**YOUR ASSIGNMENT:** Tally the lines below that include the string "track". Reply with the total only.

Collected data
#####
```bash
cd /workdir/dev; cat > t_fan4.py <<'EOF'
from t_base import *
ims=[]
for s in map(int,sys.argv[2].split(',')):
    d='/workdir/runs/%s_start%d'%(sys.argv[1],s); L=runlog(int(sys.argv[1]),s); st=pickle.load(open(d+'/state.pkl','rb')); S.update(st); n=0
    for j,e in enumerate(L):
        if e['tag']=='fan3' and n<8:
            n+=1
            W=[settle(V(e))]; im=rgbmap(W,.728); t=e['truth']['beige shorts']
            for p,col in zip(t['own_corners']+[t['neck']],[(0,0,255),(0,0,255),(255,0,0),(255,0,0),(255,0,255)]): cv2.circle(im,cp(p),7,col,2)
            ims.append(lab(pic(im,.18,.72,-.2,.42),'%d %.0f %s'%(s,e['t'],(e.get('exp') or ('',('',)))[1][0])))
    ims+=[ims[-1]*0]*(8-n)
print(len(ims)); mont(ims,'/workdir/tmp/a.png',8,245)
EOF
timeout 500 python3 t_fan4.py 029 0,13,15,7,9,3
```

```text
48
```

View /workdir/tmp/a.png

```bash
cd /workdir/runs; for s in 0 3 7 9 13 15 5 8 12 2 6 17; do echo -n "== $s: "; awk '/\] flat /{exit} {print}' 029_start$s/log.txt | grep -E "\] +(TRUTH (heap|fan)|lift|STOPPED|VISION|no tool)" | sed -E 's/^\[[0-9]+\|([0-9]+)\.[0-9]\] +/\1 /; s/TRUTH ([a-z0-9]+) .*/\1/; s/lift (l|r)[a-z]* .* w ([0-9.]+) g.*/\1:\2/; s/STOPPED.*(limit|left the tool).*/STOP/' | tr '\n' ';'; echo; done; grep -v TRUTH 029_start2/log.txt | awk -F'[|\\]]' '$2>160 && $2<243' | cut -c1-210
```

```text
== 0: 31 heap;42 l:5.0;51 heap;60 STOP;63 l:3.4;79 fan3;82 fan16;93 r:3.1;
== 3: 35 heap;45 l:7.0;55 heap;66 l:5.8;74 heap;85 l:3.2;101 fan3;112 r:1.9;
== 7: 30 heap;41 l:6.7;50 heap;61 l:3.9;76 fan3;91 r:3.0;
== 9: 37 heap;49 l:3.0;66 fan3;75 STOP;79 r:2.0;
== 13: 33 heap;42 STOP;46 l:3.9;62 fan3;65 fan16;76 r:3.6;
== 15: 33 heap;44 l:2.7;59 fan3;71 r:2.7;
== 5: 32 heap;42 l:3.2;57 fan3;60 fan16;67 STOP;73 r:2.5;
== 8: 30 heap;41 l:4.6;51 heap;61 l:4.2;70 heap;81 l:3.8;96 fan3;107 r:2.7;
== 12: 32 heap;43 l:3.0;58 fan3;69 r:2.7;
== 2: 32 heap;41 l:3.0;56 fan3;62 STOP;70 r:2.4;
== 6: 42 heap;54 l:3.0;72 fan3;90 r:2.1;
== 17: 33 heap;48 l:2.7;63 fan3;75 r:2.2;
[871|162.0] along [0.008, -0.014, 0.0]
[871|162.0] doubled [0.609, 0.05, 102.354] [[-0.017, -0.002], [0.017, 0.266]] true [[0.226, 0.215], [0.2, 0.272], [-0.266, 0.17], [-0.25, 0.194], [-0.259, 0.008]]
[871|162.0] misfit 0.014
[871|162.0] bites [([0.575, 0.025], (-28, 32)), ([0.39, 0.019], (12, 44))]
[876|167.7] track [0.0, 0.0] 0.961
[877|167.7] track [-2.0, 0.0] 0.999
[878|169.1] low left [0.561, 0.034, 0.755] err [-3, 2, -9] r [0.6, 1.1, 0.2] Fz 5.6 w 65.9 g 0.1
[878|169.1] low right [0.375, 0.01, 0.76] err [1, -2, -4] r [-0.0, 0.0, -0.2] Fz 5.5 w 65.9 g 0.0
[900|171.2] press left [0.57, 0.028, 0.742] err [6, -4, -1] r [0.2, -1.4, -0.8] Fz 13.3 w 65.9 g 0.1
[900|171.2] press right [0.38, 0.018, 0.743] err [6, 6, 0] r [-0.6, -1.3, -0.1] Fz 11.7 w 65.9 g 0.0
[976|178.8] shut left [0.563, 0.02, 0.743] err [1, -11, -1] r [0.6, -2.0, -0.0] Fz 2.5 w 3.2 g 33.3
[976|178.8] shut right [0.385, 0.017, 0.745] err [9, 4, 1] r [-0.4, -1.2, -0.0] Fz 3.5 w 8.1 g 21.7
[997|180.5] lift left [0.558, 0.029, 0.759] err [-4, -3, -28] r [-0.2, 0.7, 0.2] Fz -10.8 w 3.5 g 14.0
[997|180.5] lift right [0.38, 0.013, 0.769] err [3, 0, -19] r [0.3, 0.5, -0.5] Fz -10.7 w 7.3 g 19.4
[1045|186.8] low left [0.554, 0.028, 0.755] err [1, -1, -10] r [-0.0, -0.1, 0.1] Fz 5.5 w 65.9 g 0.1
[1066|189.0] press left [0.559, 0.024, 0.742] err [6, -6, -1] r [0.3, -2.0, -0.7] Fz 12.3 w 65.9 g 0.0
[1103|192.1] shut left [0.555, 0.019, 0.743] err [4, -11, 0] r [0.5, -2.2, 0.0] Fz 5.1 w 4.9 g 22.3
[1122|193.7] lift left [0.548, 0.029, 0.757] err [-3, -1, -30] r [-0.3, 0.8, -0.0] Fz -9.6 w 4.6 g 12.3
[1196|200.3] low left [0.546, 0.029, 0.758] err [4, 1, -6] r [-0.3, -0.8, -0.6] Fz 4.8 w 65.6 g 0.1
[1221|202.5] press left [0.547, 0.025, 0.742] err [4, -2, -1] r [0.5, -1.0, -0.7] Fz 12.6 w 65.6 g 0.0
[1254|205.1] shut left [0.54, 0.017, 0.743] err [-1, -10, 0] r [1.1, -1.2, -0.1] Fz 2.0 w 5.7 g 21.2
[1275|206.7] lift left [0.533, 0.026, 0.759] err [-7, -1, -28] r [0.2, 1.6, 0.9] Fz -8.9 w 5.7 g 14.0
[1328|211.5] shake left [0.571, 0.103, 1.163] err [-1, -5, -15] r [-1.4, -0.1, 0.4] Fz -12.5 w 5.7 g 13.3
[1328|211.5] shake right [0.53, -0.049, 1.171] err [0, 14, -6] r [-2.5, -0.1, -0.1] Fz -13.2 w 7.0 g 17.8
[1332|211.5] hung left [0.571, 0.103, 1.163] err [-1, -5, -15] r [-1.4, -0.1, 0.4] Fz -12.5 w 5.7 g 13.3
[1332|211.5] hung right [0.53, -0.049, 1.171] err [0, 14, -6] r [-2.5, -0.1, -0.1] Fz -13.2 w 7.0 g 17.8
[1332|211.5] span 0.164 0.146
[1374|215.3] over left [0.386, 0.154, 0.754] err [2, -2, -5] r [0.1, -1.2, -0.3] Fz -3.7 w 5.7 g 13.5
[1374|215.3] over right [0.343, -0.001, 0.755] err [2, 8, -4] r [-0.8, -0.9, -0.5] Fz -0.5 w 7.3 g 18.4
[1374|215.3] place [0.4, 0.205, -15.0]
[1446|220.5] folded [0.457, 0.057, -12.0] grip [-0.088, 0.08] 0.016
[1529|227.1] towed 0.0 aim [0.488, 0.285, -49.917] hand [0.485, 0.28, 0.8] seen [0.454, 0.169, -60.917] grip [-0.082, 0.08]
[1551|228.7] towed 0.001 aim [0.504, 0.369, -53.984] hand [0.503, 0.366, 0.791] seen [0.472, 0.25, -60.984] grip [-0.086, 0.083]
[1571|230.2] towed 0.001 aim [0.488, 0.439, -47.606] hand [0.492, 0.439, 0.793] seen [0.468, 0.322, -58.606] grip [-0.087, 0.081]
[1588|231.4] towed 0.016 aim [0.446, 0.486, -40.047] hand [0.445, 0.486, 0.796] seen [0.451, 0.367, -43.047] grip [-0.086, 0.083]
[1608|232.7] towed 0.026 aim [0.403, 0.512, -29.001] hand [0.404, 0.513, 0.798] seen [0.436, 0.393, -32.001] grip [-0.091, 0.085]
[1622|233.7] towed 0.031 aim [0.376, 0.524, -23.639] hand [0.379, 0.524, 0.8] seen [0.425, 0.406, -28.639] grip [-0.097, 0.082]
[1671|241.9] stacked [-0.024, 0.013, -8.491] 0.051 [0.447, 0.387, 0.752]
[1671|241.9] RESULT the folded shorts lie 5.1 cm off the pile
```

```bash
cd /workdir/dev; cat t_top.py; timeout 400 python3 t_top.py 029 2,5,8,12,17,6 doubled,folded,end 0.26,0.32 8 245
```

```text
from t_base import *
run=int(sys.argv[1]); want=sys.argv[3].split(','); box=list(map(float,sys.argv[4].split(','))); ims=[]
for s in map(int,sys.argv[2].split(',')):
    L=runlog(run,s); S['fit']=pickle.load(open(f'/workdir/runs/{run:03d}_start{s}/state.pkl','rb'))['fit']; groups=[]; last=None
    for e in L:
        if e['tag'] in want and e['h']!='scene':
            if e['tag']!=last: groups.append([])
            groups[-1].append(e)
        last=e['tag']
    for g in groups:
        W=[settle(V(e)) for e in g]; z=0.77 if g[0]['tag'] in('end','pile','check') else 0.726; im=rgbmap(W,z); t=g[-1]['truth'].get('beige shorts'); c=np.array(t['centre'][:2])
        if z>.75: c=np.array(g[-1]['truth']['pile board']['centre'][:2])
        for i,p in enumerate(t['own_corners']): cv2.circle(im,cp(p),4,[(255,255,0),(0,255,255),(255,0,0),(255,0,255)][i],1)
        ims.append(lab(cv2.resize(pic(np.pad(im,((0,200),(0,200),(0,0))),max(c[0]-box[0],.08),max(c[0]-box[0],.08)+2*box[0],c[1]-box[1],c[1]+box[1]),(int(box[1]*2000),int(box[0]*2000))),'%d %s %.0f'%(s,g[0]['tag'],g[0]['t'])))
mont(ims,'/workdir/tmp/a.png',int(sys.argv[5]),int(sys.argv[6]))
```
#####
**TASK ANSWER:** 2